As the temperature rises, nearly everything about the biology of the Aedes aegypti mosquito – the one that carries Zika, dengue fever and other diseases – speeds up when it comes to spreading disease, said entomologist Bill Reisen of the University of California Davis.
“With higher temperatures you have more mosquitoes feeding more frequently and having a greater chance of acquiring infection. And then the virus replicates faster because it’s hotter, therefore the mosquitoes can transmit earlier in their life,” Reisen said. The thermodynamics of mosquitoes are “driven by temperature.”
The hotspots for this Zika outbreak also have been temperature and drought hotspots recently. Recife, Brazil, the largest city in the Zika-struck region, saw its hottest September-October-November on record, about 1.2 degrees Celsius (2.2 degrees Fahrenheit) above normal, according to NASA data. The state of Pernambuco had its hottest and driest year since 1998, according to the state weather agency. And globally, last year was the hottest on record.
Although it is too early to say for this outbreak, past outbreaks of similar diseases involved more than just biology. In the past, weather has  
played a key role, as have economics, human travel, air conditioning and mosquito control. Even El Nino sneaks into the game. Scientists say you can’t just blame one thing for an outbreak and caution it is too early to link this one to climate change or any single weather event.
Scientists have studied Zika far less than other mosquito-borne diseases, so for guidance they often look at dengue fever or chikungunya, which are transmitted by the same species of mosquito. Dengue infects as many as 400 million people a year, with a quarter of them sick enough to be hospitalized.
Zika was just declared a global public health emergency after being linked to brain deformities in babies in South America. Several thousand cases of microcephaly have been reported in Brazil since October, although researchers have so far not proven a definitive link to the virus.
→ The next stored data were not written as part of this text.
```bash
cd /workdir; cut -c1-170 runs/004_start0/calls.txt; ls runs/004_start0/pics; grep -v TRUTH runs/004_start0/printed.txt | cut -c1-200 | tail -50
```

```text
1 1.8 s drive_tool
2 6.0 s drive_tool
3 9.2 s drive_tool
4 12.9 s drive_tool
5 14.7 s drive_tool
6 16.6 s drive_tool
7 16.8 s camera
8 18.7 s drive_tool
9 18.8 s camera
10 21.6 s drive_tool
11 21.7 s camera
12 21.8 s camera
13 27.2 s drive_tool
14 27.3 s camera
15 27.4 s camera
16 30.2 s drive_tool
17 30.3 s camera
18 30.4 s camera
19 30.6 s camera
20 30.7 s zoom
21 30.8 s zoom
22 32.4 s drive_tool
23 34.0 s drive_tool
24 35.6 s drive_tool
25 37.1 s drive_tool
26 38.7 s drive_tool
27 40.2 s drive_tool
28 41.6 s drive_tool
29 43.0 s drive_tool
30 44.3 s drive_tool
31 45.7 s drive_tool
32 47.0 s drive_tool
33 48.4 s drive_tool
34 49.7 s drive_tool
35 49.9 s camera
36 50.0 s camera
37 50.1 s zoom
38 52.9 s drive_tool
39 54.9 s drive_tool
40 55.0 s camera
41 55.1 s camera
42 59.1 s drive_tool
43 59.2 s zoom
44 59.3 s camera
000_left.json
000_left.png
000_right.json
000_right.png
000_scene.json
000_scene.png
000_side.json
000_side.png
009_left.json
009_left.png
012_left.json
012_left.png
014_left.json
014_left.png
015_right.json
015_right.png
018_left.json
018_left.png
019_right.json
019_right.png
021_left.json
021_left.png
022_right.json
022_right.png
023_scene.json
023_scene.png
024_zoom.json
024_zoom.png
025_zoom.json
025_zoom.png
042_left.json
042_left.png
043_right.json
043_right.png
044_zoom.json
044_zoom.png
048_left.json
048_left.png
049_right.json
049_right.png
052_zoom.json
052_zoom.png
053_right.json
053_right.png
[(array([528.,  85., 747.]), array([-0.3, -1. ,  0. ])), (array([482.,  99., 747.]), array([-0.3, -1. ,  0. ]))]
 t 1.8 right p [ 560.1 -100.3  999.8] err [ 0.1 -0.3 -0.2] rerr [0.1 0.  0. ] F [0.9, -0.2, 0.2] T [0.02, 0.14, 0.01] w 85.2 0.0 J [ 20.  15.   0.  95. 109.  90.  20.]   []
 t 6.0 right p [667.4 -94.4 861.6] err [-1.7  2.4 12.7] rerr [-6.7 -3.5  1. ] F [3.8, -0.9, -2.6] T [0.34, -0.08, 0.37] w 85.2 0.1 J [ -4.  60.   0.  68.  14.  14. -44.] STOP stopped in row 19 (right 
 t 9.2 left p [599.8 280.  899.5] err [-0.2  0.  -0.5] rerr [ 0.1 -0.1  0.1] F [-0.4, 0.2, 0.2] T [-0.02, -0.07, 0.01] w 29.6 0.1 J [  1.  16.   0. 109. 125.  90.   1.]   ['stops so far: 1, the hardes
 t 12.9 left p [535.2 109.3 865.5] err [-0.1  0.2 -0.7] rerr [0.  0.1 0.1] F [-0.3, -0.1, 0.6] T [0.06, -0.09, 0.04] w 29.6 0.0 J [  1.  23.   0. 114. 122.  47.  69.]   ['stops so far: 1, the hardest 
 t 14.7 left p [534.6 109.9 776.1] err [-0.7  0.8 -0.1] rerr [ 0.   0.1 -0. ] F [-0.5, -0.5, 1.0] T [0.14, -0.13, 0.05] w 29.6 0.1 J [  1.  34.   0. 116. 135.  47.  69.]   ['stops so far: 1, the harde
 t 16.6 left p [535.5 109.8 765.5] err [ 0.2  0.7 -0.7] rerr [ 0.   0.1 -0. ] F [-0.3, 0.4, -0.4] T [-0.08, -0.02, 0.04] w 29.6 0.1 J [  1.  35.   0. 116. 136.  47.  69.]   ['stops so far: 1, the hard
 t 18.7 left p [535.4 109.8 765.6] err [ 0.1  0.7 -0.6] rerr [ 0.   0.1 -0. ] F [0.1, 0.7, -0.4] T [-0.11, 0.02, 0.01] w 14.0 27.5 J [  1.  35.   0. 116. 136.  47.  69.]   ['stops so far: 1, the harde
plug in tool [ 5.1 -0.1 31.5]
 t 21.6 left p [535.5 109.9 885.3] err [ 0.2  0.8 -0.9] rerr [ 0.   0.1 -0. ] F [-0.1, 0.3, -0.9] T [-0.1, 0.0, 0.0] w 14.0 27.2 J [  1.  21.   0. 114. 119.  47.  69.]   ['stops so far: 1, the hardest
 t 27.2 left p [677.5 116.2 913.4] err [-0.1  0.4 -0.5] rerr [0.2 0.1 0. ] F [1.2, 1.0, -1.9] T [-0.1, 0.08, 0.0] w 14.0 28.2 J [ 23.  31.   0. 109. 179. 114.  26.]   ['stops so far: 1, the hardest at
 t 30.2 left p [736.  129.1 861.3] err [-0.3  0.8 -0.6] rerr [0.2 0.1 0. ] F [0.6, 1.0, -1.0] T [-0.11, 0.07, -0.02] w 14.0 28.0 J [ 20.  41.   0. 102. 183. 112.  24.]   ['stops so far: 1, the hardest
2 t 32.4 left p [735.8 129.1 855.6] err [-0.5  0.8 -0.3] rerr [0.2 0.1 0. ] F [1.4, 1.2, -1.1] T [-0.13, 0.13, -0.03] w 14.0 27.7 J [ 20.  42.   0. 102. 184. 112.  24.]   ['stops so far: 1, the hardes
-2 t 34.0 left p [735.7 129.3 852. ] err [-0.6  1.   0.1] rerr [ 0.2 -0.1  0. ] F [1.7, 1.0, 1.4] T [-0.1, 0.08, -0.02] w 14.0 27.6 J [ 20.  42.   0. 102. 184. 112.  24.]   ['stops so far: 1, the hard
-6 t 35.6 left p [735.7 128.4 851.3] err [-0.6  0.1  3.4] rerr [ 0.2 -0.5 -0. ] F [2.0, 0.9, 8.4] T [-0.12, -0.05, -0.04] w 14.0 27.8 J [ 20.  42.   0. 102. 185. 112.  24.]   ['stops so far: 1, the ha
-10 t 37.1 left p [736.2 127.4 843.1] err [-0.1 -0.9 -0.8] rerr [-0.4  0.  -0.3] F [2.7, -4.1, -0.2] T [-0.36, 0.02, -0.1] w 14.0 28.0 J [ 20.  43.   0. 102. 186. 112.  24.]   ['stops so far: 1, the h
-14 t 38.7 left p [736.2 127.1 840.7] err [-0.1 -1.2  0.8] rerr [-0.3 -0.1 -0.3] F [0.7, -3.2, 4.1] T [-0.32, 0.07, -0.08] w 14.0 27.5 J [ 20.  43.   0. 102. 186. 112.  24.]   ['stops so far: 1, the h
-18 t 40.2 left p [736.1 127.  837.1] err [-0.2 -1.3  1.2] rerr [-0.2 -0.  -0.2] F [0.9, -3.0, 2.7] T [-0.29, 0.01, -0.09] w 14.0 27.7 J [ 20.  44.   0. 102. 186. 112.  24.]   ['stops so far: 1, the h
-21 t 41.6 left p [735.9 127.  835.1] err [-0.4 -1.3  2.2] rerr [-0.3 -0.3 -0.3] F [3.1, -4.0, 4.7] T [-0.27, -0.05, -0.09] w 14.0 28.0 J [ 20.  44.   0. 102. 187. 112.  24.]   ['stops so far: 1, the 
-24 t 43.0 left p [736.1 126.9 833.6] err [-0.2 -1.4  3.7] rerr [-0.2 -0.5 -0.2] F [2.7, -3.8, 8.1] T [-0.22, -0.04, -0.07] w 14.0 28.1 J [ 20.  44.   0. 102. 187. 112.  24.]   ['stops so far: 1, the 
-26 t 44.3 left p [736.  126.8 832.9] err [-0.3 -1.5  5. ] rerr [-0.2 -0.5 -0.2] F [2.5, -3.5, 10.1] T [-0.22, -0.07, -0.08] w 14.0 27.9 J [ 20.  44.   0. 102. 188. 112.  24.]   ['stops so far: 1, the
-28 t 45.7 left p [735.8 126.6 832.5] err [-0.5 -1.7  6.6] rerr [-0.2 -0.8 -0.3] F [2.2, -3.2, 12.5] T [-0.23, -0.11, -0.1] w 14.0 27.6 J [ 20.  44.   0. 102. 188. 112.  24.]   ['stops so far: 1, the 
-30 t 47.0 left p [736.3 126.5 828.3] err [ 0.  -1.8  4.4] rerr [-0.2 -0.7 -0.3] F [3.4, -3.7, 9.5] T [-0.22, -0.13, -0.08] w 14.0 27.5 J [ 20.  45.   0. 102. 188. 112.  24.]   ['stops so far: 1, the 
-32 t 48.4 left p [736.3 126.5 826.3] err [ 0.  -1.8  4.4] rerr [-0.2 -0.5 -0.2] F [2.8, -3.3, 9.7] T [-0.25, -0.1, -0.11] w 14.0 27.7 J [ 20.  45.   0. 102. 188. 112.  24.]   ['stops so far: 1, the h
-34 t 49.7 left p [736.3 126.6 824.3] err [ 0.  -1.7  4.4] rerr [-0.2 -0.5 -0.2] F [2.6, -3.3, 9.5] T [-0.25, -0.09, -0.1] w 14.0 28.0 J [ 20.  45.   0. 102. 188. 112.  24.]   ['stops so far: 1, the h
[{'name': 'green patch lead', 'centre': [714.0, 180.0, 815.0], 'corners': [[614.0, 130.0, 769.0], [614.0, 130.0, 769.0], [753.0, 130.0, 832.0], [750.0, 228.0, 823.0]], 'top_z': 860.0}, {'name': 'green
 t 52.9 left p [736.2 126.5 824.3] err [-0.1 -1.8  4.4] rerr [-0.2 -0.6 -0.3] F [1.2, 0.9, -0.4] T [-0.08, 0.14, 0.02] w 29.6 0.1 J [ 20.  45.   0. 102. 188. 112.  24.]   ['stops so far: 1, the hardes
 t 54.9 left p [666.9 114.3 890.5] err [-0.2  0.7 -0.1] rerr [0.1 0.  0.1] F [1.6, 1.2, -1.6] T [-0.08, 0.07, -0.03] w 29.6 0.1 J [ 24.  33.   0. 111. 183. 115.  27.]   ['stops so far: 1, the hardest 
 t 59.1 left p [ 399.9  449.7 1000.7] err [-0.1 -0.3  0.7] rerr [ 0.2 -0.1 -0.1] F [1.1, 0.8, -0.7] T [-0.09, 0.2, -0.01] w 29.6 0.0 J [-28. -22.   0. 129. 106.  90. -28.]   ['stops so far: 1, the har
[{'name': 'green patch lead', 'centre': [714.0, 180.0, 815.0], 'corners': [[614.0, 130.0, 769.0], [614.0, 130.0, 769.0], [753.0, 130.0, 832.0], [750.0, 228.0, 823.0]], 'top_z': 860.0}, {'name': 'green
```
No vaccine exists for Zika.
In general, mosquitoes don’t live long, maybe 10 to 12 days on average, said Tom Scott, a University of California Davis professor of both entomology and epidemiology. That’s also about how long it takes a virus to grow in the mosquito gut, making the bug infectious and able to spread the disease. Often the insect will die before it can get a chance to spread the disease. Warmer air incubates the virus faster in the cold-blooded mosquito. So the insect has more time to be infectious and alive to spread the disease, Scott said.
Warmer temperatures also make the mosquito hungrier, so it takes more “blood meals” and can spread the disease to more people, Scott, Reisen and others said. And warmer temperatures generally increase the mosquito population.